Elle appelle à prendre un peu de recul sur notre environnement, où les perturbateurs endocriniens sont légion et ont des effets «clairement plus nocifs» au quotidien. À l'image de l'air pollué, des cosmétiques ou de la nourriture ultra-transformée, énumère la Vaudoise au bout du fil. «Il faut pondérer.» Et si l'on pousse le raisonnement, le tabac est en vente libre presque partout. Le danger de la tisane de fenouil semble presque risible en comparaison.
Bien que le test, uniquement réalisé sur des rongeurs, est à prendre avec un peu d'esprit critique, les sages-femmes suisses transmettront la nouvelle recommandation. «Nous informerons et accompagnerons les mères vers les alternatives possibles pour que l’allaitement se passe dans les meilleures conditions, et soutiendrons les femmes dans leurs choix», assure Emanuela Gerhard.
Astuces plus que centenaires
Au fil des siècles, ces «astuces» échangées entre femmes, puis transmises par les sages-femmes, se sont multipliées. Loin des lois de la médecine conventionnelle, ces «petits trucs et astuces» servent surtout à prendre soin de soi, à «avoir une part proactive pour son propre bien être, se sentir une maman investie», considère Emanuela Gerhard.
Ces astuces risquent-elles d'être bannies à leur tour? Pour l'instant, rien à signaler. Sont-elles efficaces, en revanche? Petit éclairage sur trois grands classiques.
Manger du chou pendant l'allaitement cause des coliques
«Si les proportions sont correctes, il n'y a pas de problème.
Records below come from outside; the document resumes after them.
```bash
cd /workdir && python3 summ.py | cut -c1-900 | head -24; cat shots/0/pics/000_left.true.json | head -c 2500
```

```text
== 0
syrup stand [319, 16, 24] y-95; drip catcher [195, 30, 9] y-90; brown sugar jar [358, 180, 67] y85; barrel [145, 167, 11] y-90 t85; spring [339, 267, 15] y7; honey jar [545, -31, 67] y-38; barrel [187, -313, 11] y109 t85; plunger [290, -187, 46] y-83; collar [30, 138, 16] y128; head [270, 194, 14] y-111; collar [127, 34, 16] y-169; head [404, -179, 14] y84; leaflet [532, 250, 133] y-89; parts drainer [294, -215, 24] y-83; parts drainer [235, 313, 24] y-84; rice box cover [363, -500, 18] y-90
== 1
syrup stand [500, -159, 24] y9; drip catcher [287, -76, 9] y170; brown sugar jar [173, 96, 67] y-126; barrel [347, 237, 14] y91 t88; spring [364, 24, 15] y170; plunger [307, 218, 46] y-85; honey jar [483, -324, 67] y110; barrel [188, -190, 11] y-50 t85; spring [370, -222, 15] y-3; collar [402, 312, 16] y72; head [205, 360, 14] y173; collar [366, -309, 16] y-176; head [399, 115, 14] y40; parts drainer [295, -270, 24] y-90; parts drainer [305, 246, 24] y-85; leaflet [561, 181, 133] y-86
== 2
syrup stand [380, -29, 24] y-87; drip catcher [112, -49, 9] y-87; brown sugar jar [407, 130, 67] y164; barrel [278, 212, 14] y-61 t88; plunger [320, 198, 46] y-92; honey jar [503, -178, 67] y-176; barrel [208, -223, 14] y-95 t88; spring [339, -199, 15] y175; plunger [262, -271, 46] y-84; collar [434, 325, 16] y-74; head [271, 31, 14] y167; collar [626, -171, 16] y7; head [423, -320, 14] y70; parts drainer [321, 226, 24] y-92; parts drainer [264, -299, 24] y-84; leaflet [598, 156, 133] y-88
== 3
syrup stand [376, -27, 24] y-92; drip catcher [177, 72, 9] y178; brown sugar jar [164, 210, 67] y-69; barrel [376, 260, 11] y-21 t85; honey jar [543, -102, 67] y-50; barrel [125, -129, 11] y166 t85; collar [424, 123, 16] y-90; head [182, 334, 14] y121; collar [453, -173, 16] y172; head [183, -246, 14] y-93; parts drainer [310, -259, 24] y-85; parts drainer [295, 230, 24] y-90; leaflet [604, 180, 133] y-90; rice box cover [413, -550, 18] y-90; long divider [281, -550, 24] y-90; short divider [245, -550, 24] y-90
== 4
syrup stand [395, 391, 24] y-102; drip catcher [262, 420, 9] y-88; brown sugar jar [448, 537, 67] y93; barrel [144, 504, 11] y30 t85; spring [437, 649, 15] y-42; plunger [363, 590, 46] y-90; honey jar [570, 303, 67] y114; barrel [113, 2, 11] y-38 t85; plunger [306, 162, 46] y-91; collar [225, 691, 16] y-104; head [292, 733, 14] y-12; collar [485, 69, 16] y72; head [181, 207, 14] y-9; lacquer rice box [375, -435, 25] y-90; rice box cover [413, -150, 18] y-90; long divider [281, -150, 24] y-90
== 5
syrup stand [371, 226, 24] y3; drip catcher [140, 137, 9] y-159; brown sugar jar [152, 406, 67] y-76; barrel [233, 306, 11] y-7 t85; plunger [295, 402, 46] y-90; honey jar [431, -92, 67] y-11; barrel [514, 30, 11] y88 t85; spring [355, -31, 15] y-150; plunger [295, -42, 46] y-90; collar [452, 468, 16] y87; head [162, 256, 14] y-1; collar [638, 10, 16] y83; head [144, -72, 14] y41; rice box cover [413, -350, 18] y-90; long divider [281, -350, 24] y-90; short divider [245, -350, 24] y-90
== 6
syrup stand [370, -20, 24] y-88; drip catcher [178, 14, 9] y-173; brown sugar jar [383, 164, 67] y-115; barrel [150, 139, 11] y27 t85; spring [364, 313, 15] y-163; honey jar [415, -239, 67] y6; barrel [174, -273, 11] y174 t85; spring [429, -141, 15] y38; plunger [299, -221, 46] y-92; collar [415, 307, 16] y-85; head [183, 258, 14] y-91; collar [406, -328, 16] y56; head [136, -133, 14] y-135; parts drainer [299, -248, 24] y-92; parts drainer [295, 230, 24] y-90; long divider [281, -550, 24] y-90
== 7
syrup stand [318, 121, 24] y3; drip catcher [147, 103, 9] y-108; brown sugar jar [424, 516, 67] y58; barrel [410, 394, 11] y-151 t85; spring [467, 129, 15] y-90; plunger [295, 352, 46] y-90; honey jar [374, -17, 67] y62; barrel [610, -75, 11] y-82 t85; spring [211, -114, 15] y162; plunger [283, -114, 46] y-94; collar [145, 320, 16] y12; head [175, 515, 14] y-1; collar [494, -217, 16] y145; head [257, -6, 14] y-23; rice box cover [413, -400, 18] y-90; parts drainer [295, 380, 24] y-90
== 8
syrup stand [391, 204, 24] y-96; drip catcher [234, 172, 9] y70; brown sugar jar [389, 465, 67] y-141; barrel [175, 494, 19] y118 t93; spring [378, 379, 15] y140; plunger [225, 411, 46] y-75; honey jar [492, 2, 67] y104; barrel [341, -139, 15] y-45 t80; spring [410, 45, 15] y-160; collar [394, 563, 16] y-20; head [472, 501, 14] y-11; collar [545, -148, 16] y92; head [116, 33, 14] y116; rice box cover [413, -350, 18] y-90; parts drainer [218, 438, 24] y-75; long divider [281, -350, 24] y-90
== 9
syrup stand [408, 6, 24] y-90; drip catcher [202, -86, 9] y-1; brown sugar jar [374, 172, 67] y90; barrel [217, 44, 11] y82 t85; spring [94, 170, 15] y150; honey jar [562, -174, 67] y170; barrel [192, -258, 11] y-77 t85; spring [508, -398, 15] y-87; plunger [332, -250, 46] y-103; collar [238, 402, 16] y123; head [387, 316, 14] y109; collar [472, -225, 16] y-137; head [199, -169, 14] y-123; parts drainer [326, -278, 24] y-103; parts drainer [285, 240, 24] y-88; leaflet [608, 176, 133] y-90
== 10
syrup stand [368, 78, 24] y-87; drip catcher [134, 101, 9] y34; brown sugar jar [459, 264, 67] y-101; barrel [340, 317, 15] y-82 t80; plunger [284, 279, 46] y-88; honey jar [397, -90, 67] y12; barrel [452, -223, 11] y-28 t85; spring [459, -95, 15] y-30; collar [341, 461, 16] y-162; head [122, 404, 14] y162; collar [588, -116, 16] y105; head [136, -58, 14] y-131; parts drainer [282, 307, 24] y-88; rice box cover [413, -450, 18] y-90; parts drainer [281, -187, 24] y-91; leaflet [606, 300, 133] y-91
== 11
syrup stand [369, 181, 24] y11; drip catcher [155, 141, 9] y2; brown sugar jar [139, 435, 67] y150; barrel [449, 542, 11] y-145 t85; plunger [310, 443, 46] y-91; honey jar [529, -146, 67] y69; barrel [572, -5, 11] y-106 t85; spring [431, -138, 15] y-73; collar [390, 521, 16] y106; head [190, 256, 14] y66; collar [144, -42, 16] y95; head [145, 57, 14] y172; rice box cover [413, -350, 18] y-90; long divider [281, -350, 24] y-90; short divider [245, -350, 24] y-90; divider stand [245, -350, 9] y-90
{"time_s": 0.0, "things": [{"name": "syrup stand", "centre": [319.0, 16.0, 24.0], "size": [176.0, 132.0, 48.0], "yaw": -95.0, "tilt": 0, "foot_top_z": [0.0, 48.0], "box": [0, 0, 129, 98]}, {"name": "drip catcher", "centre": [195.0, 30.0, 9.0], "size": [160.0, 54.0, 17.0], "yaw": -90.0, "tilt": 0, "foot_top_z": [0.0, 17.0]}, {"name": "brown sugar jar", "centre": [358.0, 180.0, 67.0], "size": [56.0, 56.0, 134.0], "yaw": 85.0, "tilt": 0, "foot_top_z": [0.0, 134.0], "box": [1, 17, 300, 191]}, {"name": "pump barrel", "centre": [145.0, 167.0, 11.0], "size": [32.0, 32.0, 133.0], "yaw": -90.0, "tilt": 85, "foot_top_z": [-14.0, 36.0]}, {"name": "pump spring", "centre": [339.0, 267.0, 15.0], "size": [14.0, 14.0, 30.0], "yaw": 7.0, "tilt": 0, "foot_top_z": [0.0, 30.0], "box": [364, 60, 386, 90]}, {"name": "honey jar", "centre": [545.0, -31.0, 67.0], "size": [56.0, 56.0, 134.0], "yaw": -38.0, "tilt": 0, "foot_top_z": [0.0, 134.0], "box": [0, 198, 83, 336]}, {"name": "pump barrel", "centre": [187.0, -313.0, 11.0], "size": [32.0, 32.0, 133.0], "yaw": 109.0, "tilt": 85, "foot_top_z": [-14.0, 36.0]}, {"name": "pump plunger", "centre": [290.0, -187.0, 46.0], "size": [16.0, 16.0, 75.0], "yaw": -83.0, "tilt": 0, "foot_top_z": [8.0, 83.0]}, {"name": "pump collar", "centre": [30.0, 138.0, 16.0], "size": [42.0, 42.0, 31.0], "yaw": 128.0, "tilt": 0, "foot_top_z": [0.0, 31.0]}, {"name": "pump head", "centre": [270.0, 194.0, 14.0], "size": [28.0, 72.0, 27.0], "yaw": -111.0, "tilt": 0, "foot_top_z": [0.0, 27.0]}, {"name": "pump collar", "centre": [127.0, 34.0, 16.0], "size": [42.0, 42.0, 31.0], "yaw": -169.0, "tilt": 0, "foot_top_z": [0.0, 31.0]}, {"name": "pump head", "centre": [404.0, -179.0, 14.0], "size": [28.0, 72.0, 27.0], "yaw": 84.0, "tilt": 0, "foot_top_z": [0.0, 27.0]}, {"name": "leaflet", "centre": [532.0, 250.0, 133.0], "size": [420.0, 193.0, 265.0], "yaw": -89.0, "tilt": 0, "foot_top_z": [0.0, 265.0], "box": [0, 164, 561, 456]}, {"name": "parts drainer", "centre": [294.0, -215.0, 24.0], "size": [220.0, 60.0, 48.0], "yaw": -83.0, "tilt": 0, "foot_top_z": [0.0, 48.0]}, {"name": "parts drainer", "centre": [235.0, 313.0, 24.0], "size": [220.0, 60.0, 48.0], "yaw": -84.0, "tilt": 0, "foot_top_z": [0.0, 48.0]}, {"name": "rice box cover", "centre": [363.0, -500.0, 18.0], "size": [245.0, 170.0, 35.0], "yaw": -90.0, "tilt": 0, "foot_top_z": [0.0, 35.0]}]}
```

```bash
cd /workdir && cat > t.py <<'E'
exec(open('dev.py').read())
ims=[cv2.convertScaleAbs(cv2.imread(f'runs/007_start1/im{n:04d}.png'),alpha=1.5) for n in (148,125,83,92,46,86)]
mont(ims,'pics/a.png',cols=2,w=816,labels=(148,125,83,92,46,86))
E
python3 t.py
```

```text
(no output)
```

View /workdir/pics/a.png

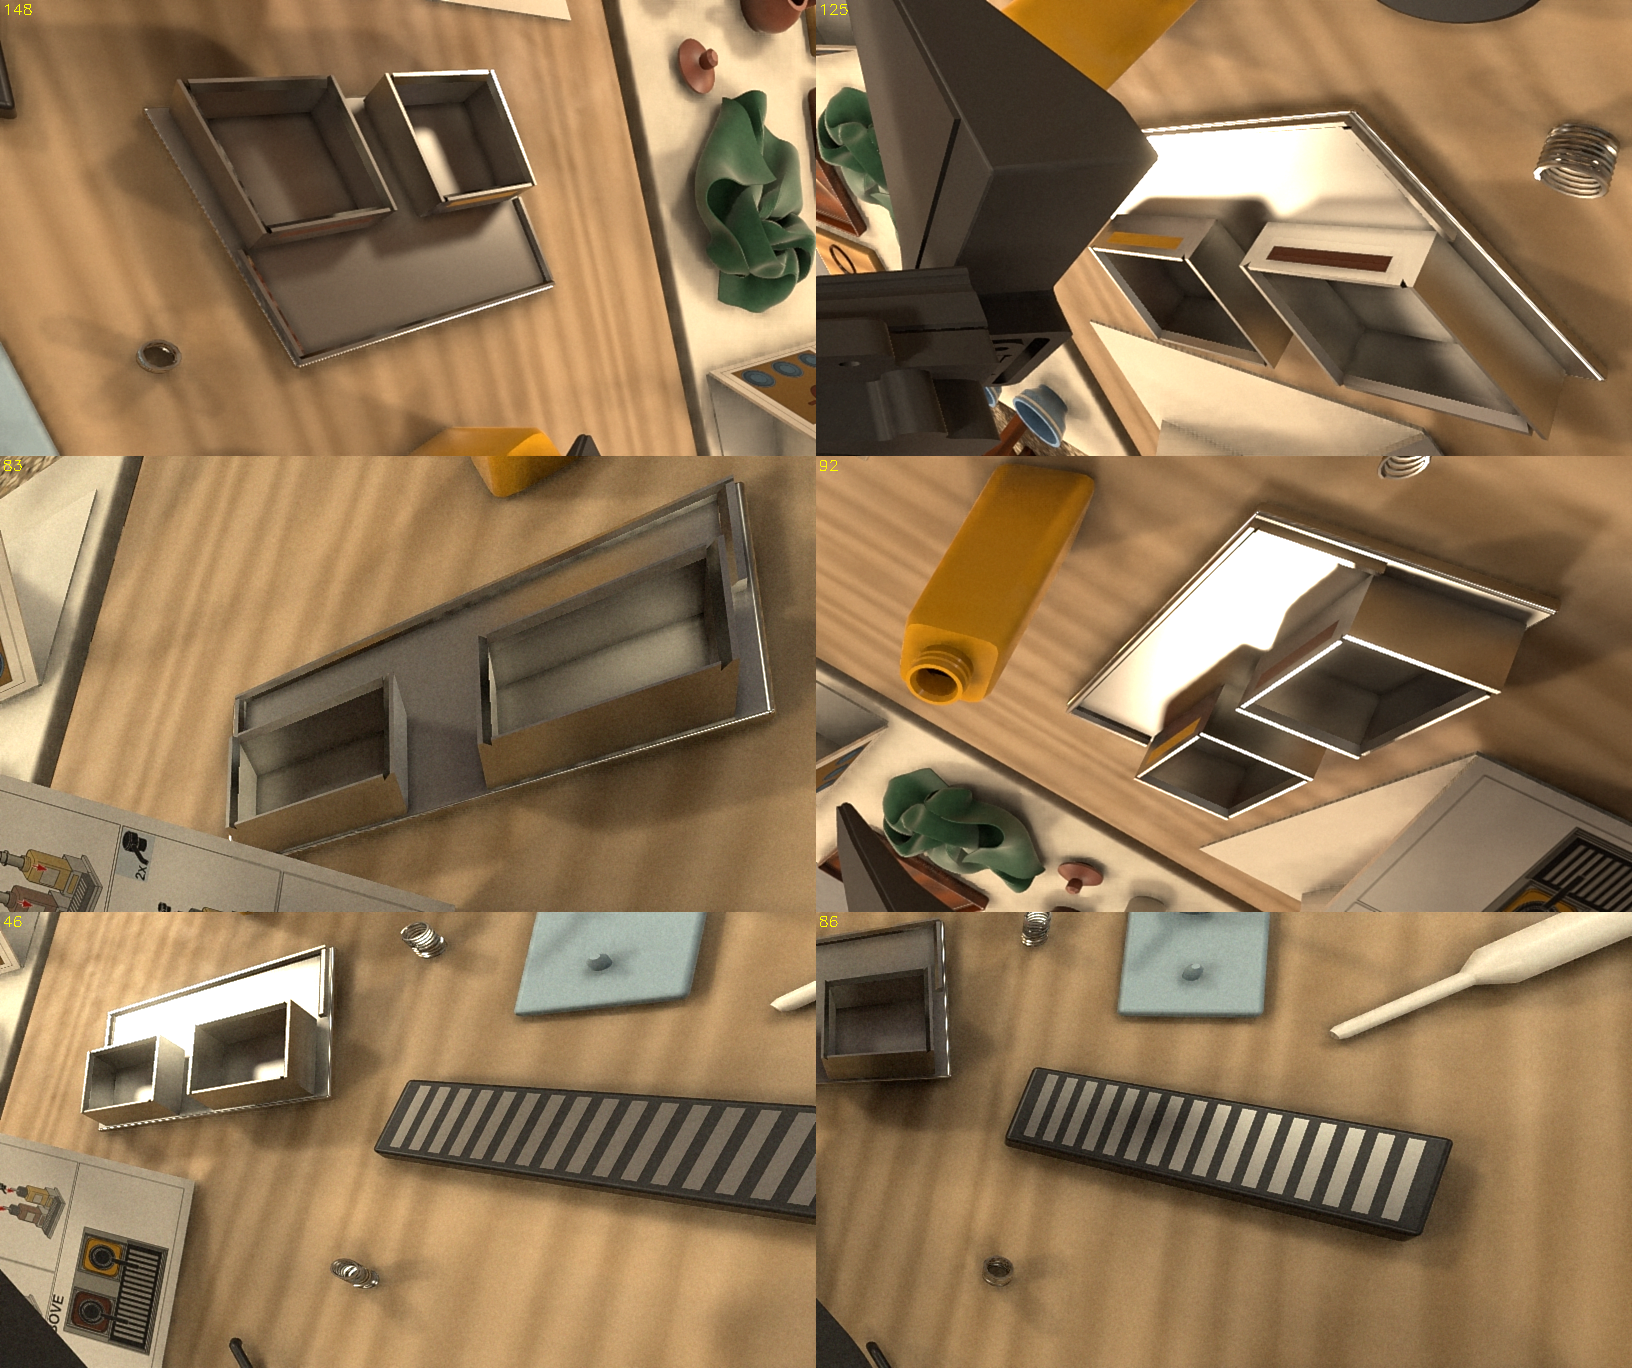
Les mères doivent idéalement manger équilibré, diversifié et de saison, rappelle la co-vice-présidente de la FSSF. Les aliments sont digérés, métabolisés, le travail du corps humain est impressionnant.»
Donc non, manger des choux de Bruxelles avec un plat ne va pas donner de colique au bébé. «Il faudrait en ingérer des quantités disproportionnées pour que la digestion de la maman et du bébé soit impactée.» Évitez donc de consommer 3 kilos de chou par jour et ça devrait aller.
Par ailleurs, un bébé qui a des coliques a très probablement d'autres soucis, souligne la sage-femme. Il peut avaler trop d'air pendant la tétée. Ou être particulièrement agité ou nerveux. Ce qui n'a pas de lien direct avec l'alimentation de la mère.
Eviter le persil durant le premier trimestre de grossesse
«Le persil est abortif», annonce d'emblée la sage-femme. La plante contient une substance qui peut provoquer des contractions. Mais là encore, il faudrait en manger des quantités absurdes. «Trois brins de persil sur une pomme de terre n'auront pas d'impact... Il faut se munir de bon sens et rassurer les mamans qui pourraient craindre d'avoir mal agi en mangeant quelques feuilles de persil dans une salade.»
Les feuilles de framboisier pour provoquer l'accouchement
«Le corps humain est bien fait. Durant la grossesse et au moment de l'accouchement, une alchimie hormonale extraordinaire s'opère.» La sage-femme insiste sur le fait qu'un accouchement est totalement individuel, et que ces «plus» servent surtout à se préparer «comme pour un examen. C'est tellement important ce moment de vie, on a envie de bien faire.»
Consommer ou pas des feuilles de framboisier, masser ou pas son périnée, faire ou non du yoga prénatal... Finalement, l'accouchement se déroulera comme il doit se dérouler, en fonction de multiples facteurs. L'idée étant qu'on ne peut pas mal faire, et que les femmes — petit rappel après la journée internationale des droits de la femme — devraient arrêter de culpabiliser.